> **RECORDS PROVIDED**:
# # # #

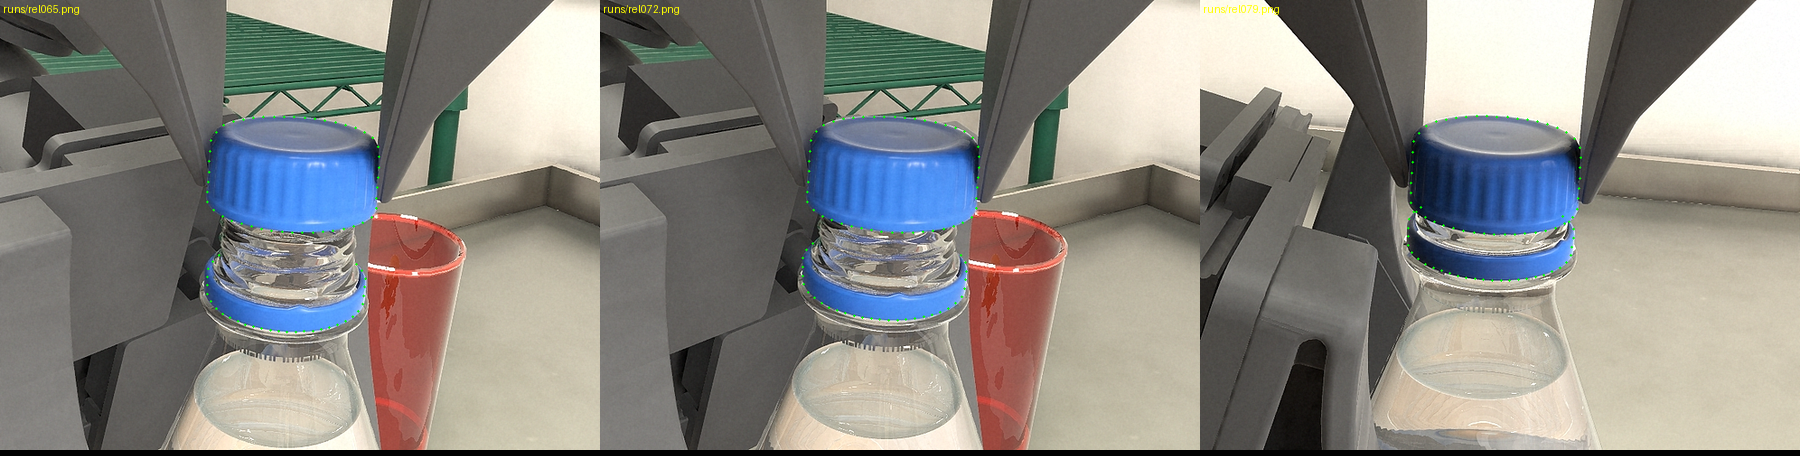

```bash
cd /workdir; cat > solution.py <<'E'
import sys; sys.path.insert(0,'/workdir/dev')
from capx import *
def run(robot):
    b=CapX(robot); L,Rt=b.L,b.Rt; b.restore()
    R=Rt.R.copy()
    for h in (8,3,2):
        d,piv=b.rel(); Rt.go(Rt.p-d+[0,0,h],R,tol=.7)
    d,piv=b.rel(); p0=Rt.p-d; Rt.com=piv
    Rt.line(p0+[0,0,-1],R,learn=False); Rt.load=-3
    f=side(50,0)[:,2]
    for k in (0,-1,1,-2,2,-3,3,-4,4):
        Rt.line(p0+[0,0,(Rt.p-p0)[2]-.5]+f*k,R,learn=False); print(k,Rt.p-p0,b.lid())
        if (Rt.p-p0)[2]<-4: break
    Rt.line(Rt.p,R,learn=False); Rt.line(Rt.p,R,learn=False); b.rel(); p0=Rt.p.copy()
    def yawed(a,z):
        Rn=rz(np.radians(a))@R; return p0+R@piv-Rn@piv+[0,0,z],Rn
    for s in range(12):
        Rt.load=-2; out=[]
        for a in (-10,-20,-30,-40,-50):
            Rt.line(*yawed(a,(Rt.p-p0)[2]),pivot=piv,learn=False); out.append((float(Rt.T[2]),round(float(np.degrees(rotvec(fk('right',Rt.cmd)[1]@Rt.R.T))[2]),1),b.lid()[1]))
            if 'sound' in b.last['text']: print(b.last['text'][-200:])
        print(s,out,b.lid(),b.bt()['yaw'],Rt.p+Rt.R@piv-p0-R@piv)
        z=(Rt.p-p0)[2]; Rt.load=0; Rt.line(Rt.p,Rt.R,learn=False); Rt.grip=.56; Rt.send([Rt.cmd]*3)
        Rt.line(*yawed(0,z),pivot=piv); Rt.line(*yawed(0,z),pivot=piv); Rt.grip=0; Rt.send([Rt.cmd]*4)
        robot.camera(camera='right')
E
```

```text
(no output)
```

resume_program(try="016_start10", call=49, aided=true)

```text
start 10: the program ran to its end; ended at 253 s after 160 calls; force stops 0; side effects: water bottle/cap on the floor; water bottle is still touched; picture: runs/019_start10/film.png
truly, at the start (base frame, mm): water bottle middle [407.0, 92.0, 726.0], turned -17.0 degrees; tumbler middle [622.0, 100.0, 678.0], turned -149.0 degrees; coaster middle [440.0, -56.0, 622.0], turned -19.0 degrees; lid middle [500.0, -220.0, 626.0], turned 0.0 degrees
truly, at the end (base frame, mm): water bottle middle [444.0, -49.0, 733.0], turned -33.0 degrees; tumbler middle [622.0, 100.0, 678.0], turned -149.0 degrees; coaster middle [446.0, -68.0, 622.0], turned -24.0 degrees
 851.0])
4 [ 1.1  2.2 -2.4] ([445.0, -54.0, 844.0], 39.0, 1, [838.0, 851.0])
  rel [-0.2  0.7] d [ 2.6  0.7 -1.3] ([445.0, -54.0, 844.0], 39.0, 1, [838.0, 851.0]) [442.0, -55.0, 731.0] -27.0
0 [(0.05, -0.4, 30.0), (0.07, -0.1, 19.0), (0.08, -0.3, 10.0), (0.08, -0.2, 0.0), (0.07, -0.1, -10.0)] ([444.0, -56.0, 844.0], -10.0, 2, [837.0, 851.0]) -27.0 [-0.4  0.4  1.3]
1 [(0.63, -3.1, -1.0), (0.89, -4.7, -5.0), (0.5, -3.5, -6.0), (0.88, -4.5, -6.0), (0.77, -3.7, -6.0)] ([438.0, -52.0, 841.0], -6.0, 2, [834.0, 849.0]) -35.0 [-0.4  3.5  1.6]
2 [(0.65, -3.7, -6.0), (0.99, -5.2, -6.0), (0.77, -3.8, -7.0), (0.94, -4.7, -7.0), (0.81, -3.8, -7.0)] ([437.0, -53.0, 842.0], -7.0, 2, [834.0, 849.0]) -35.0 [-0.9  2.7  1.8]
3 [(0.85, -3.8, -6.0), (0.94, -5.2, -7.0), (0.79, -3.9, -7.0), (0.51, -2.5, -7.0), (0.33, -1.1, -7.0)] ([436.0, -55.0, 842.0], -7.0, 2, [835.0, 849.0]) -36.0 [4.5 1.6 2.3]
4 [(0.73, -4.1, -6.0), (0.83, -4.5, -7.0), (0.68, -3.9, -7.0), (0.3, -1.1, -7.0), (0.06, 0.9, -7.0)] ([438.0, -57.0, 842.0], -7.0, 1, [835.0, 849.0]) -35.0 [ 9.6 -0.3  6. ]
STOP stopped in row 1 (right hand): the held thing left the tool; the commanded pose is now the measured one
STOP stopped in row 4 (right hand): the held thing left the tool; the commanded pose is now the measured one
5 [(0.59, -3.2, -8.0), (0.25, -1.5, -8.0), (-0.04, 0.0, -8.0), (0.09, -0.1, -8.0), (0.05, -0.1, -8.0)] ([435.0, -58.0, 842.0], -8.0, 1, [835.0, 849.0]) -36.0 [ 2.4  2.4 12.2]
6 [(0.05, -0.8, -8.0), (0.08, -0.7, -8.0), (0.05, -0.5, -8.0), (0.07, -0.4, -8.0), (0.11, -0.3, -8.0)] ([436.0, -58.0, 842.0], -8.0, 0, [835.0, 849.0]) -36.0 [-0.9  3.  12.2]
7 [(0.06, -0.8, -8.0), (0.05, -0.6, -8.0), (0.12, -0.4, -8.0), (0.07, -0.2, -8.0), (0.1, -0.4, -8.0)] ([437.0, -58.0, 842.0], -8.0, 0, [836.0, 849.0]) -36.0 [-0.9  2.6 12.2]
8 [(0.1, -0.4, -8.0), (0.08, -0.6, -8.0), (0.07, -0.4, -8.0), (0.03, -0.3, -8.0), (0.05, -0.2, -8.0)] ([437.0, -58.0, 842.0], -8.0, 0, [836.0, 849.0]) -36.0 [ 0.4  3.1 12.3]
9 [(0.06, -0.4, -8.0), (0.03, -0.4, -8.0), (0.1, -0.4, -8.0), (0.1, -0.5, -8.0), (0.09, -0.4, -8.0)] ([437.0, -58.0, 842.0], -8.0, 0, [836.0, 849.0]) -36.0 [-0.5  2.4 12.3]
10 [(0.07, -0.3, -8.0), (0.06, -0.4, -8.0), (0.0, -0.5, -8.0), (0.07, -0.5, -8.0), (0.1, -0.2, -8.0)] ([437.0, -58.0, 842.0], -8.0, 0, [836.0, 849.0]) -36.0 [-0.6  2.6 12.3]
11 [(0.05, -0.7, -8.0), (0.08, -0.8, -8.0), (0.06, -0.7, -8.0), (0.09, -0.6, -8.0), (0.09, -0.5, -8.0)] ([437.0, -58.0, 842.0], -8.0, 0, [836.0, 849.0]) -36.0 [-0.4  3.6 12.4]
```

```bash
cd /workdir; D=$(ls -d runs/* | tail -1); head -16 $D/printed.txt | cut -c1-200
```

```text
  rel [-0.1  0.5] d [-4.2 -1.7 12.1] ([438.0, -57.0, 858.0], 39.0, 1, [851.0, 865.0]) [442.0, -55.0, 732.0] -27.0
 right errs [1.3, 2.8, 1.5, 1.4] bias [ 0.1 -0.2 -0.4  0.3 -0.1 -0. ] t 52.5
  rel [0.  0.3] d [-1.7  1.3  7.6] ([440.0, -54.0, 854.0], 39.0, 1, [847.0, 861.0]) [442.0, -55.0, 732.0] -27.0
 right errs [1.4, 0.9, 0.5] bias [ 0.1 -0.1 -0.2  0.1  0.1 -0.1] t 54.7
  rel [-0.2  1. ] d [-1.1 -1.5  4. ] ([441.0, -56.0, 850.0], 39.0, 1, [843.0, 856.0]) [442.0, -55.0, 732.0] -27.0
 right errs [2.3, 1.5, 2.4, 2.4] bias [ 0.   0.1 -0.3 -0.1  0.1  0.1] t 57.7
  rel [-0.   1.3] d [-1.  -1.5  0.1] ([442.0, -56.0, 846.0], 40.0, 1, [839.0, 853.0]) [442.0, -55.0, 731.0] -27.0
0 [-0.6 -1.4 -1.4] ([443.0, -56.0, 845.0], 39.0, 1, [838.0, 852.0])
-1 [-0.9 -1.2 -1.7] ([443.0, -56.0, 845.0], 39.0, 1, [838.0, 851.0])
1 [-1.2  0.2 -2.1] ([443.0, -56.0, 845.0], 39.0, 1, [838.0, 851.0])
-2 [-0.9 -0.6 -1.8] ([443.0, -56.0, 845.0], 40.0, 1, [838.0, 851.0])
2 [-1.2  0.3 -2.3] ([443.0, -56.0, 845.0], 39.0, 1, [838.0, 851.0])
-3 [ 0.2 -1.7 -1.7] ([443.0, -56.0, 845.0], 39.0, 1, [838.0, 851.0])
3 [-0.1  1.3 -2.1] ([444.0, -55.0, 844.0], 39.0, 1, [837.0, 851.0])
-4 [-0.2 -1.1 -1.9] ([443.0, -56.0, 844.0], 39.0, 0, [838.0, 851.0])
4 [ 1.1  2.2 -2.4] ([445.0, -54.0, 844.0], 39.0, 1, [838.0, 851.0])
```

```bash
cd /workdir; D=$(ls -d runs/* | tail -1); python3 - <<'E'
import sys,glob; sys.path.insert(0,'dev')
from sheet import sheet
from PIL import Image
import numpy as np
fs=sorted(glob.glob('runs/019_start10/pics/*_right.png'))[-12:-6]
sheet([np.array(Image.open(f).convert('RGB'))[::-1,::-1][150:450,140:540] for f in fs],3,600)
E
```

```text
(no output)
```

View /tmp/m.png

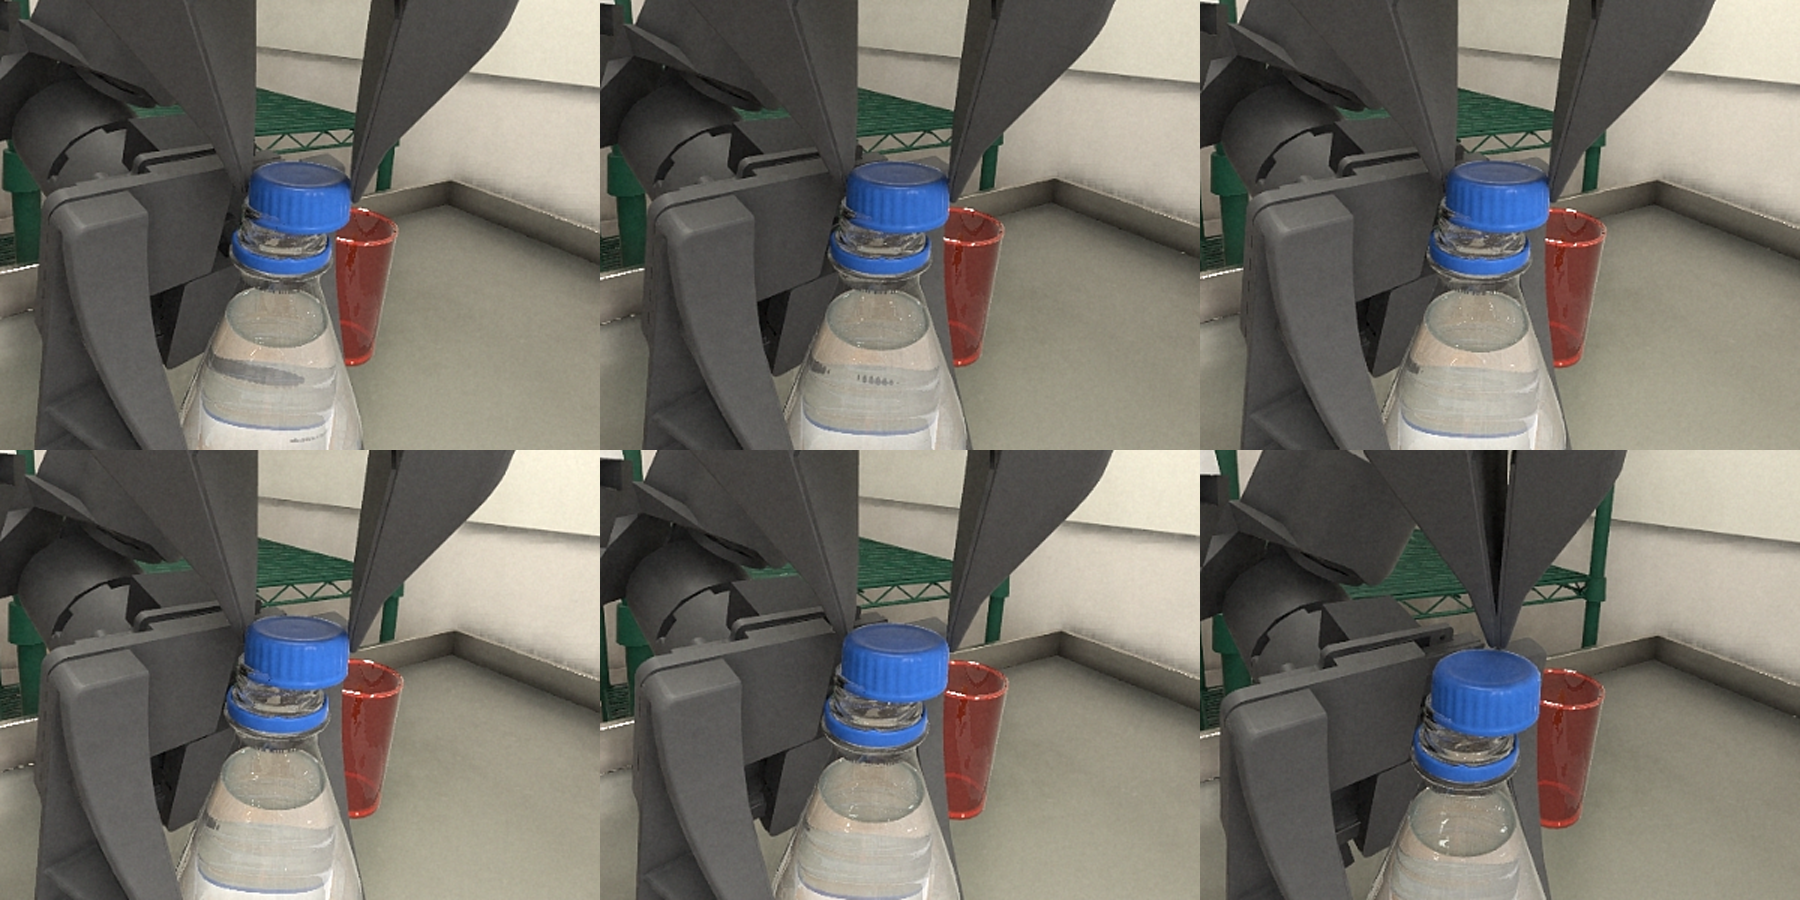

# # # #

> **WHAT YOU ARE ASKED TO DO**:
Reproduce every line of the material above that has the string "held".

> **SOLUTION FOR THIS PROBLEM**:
STOP stopped in row 1 (right hand): the held thing left the tool; the commanded pose is now the measured one
STOP stopped in row 4 (right hand): the held thing left the tool; the commanded pose is now the measured one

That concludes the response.